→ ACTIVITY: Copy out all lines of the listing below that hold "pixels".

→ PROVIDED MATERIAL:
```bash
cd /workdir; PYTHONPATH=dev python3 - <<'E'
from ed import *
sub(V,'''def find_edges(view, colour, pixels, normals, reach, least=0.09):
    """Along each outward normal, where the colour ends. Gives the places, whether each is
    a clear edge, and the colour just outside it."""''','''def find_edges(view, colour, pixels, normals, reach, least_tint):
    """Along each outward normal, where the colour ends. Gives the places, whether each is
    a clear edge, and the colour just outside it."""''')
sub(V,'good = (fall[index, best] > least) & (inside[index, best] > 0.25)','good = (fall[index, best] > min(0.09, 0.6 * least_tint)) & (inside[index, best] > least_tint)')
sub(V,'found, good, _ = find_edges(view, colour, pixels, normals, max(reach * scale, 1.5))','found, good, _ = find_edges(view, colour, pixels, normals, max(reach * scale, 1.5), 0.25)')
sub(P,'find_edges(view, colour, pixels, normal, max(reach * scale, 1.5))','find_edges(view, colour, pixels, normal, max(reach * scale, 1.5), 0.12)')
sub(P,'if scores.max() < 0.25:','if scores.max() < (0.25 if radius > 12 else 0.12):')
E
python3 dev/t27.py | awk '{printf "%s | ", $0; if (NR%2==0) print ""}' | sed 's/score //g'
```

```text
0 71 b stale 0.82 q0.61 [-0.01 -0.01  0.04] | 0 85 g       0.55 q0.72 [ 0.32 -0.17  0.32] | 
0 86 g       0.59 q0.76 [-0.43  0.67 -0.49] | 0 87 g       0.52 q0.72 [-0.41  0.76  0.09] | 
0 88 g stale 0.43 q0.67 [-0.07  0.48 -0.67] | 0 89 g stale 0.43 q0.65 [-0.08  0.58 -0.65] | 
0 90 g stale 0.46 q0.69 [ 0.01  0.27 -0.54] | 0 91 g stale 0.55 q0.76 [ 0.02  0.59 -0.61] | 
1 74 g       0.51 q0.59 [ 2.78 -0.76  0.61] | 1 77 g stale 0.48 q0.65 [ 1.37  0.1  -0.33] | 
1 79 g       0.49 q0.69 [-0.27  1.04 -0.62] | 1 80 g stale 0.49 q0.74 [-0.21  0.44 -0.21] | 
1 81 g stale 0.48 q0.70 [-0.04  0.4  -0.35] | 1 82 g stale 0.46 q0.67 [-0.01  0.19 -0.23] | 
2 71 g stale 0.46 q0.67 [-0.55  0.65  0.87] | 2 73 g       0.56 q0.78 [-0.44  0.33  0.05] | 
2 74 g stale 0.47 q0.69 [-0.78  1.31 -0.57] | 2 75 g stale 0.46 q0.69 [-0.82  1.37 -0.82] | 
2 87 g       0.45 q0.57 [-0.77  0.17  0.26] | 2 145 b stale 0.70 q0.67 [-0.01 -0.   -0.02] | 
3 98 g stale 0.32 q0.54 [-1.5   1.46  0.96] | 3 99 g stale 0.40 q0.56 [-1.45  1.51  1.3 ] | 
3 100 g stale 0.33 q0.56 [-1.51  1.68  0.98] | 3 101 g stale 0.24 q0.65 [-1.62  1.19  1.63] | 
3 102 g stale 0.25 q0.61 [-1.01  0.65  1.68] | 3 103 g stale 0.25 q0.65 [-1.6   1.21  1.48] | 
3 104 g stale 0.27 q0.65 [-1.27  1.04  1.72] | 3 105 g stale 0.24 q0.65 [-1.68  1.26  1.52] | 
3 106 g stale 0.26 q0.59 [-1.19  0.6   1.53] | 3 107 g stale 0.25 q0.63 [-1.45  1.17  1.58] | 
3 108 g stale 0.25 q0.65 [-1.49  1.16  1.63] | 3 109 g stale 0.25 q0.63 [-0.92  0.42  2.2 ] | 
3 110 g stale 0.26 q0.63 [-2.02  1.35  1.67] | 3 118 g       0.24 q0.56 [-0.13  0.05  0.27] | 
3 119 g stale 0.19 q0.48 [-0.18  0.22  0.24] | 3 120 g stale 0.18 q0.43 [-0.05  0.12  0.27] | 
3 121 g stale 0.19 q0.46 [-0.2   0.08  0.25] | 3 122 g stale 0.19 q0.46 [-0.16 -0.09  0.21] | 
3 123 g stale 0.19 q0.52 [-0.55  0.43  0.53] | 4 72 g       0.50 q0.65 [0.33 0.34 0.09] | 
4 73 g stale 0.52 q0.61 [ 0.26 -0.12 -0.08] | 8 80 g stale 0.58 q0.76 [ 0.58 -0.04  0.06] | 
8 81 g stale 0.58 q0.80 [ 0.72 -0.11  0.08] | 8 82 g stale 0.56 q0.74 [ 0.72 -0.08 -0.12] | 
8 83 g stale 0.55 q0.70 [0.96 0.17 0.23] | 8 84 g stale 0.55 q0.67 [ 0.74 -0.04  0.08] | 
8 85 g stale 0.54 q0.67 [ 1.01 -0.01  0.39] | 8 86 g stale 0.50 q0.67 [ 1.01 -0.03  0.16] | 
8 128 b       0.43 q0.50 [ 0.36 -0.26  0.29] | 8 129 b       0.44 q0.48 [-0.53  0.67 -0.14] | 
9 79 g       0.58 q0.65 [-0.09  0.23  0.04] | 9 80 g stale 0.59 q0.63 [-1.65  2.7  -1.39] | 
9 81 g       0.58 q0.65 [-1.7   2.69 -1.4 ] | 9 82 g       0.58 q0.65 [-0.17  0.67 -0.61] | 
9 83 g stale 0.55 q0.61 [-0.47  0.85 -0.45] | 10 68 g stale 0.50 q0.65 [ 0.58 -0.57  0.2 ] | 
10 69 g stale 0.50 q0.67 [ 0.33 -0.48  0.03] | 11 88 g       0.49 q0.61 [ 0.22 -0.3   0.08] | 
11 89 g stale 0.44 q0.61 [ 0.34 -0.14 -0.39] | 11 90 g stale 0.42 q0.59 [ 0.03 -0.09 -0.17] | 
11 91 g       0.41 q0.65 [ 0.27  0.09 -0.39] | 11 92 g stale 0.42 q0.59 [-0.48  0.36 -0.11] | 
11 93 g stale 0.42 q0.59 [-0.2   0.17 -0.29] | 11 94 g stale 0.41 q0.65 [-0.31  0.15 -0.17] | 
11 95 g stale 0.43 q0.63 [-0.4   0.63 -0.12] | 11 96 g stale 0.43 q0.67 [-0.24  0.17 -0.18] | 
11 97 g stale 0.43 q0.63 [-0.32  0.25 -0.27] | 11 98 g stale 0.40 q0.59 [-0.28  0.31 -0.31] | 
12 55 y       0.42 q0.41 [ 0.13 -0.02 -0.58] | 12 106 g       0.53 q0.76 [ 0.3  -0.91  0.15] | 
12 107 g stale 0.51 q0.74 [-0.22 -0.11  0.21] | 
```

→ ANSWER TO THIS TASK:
sub(V,'''def find_edges(view, colour, pixels, normals, reach, least=0.09):
    a clear edge, and the colour just outside it."""''','''def find_edges(view, colour, pixels, normals, reach, least_tint):
sub(V,'found, good, _ = find_edges(view, colour, pixels, normals, max(reach * scale, 1.5))','found, good, _ = find_edges(view, colour, pixels, normals, max(reach * scale, 1.5), 0.25)')
sub(P,'find_edges(view, colour, pixels, normal, max(reach * scale, 1.5))','find_edges(view, colour, pixels, normal, max(reach * scale, 1.5), 0.12)')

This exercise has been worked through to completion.